Research and development expense for the three months ended September 30, 2012 totaled $41,993 versus $37,109 for the three months ended September 30, 2011. The increase of $4,884 was principally the result of increase in contract and temporary help costs that increased by $4,288.

Other Income (Expense)

Interest expense for the three months ended September 30, 2012, was $81,102 compared to $40,394 in the same period ended September 30, 2011. The increase was due to amortization of discount on notes payable expense in the period ended September 30, 2012 compared to none in the period ended September 30, 2011.

Liquidity

Our decrease in cash and cash equivalent to $47,017 at September 30, 2012 compared to $62,115 at June 30, 2012 was the result of $70,690 used in operating activities offset by $60,592 provided by financing activities.
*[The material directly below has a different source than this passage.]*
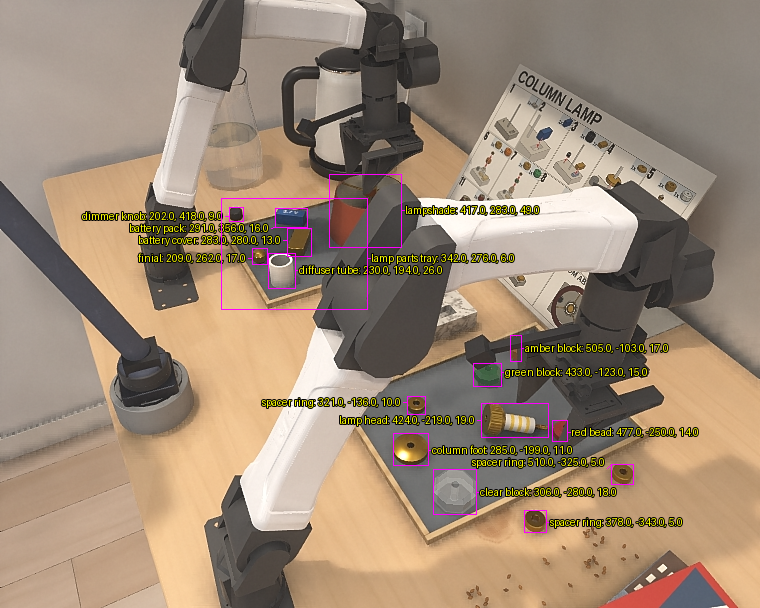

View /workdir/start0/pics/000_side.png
Net cash used in operations during 2012 was $70,690 compared with $47,341 provided by operations during the same period in 2011. Cash used in operations during 2012 was primarily due to the increase in payroll liabilities offset by the net loss in the period, decreases in accounts receivable, and increases in accounts payable and accrued expenses. Net cash used in investing activities during 2012 was $5,000 compared with no net cash used in investing activities during 2011. Net cash provided by financing activities of $60,592 during 2012 was due to proceeds from notes payable of $67,000. During the same period in 2011, the net cash provided by financing activities of $19,500 was from net proceeds from notes payable.

The accompanying condensed consolidated financial statements have been prepared assuming the Company will continue as a going concern. During the three months ended September 30, 2012, the Company had a net loss of $237,262. At September 30, 2012, the Company had a working capital deficit of $4,521,082 and a stockholders' deficiency of $4,520,599. The Company is delinquent or in default of $2,075,474 of its notes payable and is delinquent in payment of certain amounts due of $561,278 for payroll taxes and accrued interest and penalties as of September 30, 2012. The Company's operations are currently being supported by borrowings from affiliated parties, and its cash and forecasted cash flow from operations will not be sufficient to continue operations without continued external investment. The Company believes it will require additional funds in the near future to continue its operations and to continue to develop its existing projects and plans to raise such funds by finding additional investors to purchase the Company's securities, generating sufficient sales revenue, implementing further dramatic cost reductions or any combination thereof. There is no assurance that the Company can be successful in raising such funds, generating the necessary sales or reducing major costs. Further, if the Company is successful in raising funds from sales of equity securities, the terms of these sales may cause significant dilution to existing holders of common stock. The condensed consolidated financial statements do not include any adjustments that may result from this uncertainty.

If the Company is not successful in raising additional funds, generating sufficient revenues or implementing sufficient cost reductions, the Company may be forced to suspend or discontinue its operations or seek relief from its debt obligations under the United States Bankruptcy Code. Any of these actions is likely to result in a common stockholder's loss of his or her complete investment in the Company's common stock.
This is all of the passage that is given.